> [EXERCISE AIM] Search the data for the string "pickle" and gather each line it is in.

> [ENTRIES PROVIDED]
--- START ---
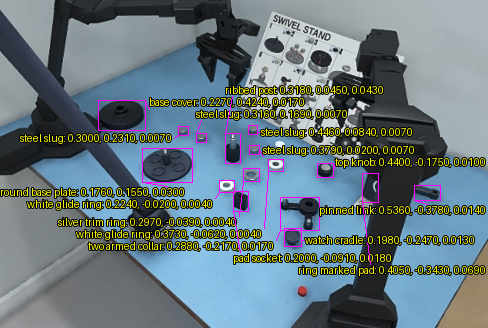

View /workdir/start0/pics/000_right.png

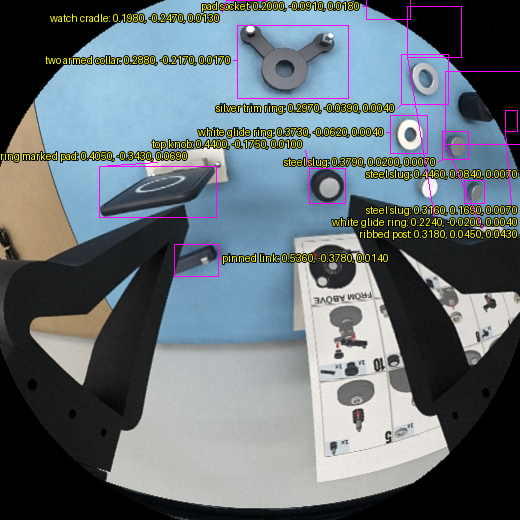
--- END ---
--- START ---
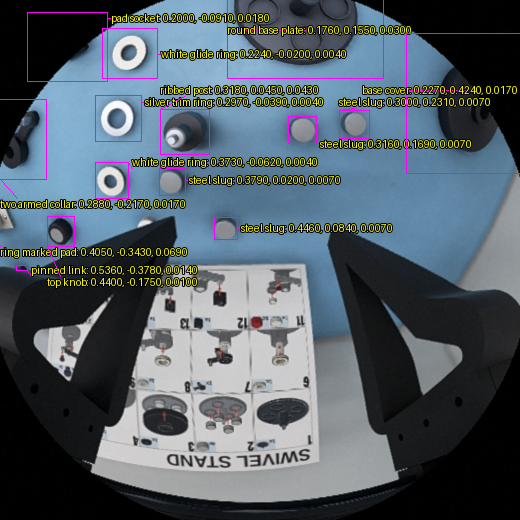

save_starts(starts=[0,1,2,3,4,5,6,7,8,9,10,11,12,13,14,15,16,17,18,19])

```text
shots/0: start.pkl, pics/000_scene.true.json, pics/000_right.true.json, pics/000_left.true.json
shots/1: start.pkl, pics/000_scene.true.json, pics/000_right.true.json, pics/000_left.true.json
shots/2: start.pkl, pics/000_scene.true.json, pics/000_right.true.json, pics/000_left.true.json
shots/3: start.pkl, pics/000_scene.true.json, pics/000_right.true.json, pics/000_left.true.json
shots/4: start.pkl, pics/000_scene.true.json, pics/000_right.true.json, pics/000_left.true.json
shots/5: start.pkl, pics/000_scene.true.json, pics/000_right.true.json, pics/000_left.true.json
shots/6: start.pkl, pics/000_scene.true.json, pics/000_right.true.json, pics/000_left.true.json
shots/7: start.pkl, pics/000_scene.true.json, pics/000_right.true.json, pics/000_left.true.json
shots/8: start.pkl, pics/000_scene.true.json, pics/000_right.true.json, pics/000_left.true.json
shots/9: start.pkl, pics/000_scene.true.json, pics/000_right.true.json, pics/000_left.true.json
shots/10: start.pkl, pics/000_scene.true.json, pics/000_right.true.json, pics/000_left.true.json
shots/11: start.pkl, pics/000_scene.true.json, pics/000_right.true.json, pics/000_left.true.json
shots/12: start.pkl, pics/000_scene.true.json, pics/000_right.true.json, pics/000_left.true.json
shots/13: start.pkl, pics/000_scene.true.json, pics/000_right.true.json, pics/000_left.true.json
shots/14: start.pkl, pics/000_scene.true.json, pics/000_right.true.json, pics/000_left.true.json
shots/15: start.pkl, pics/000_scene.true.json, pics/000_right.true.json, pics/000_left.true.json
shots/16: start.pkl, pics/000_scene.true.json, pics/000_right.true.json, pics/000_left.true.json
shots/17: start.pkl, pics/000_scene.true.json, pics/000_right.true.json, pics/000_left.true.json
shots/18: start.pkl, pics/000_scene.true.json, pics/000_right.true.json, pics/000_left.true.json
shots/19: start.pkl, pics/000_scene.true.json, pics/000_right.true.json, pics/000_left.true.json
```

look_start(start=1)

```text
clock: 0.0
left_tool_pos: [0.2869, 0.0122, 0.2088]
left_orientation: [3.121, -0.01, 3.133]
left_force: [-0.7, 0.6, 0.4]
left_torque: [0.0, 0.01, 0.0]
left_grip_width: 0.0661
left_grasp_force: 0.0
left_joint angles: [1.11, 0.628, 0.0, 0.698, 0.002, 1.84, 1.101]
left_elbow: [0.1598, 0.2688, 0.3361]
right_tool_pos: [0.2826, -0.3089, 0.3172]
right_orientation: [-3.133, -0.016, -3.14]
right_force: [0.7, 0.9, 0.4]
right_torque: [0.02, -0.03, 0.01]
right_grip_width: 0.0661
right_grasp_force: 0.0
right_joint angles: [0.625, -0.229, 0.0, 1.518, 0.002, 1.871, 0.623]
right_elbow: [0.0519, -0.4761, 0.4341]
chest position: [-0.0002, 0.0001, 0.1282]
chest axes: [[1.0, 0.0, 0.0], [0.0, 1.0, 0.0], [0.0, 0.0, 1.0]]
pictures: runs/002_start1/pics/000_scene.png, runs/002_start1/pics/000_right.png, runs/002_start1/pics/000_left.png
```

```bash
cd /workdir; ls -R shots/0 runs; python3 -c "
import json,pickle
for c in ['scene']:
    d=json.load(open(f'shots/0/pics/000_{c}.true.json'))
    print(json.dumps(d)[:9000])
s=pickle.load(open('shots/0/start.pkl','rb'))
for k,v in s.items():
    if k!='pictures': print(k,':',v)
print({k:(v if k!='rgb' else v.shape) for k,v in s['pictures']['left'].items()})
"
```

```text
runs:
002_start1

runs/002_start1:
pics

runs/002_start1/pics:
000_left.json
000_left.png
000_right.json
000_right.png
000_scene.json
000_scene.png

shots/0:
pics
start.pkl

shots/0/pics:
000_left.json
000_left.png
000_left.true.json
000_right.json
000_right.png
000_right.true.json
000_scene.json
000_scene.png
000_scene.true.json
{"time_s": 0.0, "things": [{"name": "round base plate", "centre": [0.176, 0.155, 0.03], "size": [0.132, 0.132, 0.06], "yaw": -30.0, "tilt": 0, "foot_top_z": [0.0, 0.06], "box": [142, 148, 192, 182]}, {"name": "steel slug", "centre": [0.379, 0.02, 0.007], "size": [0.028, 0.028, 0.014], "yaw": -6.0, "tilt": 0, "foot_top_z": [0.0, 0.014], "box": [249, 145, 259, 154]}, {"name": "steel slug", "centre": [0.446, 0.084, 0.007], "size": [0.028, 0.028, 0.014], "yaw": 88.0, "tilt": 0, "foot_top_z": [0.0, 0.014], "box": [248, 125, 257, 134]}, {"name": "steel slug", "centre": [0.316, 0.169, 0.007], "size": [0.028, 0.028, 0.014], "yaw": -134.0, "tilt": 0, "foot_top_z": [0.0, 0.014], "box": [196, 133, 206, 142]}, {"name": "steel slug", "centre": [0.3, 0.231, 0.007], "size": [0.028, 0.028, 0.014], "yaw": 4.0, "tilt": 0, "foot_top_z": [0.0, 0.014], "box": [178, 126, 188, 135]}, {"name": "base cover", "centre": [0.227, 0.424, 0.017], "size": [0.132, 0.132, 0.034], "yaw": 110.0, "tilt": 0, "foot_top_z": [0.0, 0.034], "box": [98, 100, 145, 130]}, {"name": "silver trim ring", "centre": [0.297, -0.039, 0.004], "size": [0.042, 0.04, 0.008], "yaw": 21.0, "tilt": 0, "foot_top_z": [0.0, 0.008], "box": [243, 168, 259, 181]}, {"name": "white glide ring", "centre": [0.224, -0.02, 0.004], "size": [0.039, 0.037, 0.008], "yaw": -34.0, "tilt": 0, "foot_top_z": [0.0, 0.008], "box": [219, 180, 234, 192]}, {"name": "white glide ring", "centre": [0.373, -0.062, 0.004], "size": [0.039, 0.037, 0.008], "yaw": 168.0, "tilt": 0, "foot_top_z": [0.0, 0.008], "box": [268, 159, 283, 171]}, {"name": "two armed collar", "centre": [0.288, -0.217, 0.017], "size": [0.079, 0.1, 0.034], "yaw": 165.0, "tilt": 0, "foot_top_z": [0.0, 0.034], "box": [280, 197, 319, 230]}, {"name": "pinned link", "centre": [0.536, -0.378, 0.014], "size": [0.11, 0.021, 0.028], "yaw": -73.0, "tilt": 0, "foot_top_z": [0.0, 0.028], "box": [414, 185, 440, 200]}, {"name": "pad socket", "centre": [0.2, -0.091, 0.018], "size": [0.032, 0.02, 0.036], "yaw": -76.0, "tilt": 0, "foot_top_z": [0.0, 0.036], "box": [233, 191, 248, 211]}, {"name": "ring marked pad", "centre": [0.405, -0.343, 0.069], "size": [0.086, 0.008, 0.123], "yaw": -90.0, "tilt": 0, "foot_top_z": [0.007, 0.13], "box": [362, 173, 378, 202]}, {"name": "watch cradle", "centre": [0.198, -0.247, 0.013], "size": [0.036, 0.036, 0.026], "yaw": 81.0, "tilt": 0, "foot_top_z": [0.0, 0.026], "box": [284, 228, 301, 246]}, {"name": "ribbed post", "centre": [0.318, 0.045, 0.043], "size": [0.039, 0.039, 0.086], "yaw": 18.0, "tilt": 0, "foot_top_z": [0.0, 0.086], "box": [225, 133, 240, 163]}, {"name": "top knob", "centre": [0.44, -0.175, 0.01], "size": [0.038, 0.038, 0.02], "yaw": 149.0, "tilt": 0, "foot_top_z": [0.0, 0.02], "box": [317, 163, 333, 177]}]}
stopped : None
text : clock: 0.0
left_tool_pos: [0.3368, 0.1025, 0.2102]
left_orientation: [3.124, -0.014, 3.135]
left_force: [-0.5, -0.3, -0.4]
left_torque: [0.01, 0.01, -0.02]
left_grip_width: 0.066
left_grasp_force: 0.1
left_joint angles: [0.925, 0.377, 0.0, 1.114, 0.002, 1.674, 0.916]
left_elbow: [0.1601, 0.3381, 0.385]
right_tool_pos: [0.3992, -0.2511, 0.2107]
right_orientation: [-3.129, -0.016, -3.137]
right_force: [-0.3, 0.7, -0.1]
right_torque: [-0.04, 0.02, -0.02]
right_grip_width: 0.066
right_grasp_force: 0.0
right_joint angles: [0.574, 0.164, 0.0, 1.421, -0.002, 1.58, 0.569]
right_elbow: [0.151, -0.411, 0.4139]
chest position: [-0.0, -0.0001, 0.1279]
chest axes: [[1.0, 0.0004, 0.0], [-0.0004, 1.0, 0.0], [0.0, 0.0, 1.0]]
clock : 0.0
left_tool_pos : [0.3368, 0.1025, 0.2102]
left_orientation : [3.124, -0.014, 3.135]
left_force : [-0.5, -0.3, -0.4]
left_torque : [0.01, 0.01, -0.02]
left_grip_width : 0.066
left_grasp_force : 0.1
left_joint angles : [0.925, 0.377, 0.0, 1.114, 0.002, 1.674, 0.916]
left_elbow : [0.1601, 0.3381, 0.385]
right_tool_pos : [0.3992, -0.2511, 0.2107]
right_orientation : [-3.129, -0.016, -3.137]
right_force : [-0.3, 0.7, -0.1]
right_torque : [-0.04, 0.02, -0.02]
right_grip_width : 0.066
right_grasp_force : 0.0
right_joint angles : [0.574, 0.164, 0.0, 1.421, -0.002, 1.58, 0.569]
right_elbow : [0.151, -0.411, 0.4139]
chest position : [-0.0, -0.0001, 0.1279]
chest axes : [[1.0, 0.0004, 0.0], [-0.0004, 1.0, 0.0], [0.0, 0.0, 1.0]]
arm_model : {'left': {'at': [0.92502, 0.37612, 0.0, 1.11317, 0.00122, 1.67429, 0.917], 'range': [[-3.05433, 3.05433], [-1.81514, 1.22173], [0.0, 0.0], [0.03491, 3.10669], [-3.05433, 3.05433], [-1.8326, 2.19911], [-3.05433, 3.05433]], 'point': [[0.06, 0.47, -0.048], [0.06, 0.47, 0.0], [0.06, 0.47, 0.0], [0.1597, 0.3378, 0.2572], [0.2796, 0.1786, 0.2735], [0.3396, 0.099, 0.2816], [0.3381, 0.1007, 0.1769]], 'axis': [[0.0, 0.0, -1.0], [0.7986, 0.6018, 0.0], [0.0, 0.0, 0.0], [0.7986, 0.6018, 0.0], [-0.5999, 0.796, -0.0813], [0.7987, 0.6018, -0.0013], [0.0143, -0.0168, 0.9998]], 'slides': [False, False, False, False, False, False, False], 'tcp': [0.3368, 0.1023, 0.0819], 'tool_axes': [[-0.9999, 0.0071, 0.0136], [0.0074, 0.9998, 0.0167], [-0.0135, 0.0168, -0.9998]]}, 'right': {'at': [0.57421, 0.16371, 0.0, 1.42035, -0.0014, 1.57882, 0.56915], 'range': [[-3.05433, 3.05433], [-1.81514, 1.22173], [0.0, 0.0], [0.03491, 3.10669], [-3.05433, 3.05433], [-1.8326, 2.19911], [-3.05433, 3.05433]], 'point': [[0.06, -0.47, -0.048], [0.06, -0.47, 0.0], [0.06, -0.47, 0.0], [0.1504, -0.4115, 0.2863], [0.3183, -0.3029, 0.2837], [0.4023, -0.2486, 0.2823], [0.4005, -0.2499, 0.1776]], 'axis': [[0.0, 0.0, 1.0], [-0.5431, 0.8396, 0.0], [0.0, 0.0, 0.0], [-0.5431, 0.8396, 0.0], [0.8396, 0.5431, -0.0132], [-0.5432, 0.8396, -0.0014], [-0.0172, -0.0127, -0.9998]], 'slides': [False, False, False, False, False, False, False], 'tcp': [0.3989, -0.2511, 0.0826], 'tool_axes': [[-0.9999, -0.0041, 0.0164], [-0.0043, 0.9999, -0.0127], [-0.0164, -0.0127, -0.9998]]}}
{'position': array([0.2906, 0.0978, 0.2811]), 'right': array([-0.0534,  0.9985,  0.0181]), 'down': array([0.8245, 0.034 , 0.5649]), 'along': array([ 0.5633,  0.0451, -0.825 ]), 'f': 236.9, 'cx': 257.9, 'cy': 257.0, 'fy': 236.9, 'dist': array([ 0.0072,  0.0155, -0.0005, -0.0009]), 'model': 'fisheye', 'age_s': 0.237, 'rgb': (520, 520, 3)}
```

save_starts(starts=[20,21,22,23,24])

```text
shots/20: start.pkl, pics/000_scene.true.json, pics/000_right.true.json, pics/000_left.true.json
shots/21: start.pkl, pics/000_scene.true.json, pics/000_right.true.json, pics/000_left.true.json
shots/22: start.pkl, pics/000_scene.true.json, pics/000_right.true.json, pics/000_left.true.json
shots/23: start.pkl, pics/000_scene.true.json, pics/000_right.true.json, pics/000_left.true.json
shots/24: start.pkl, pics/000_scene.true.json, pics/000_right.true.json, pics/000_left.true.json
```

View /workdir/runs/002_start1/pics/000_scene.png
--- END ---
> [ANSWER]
import json,pickle
s=pickle.load(open('shots/0/start.pkl','rb'))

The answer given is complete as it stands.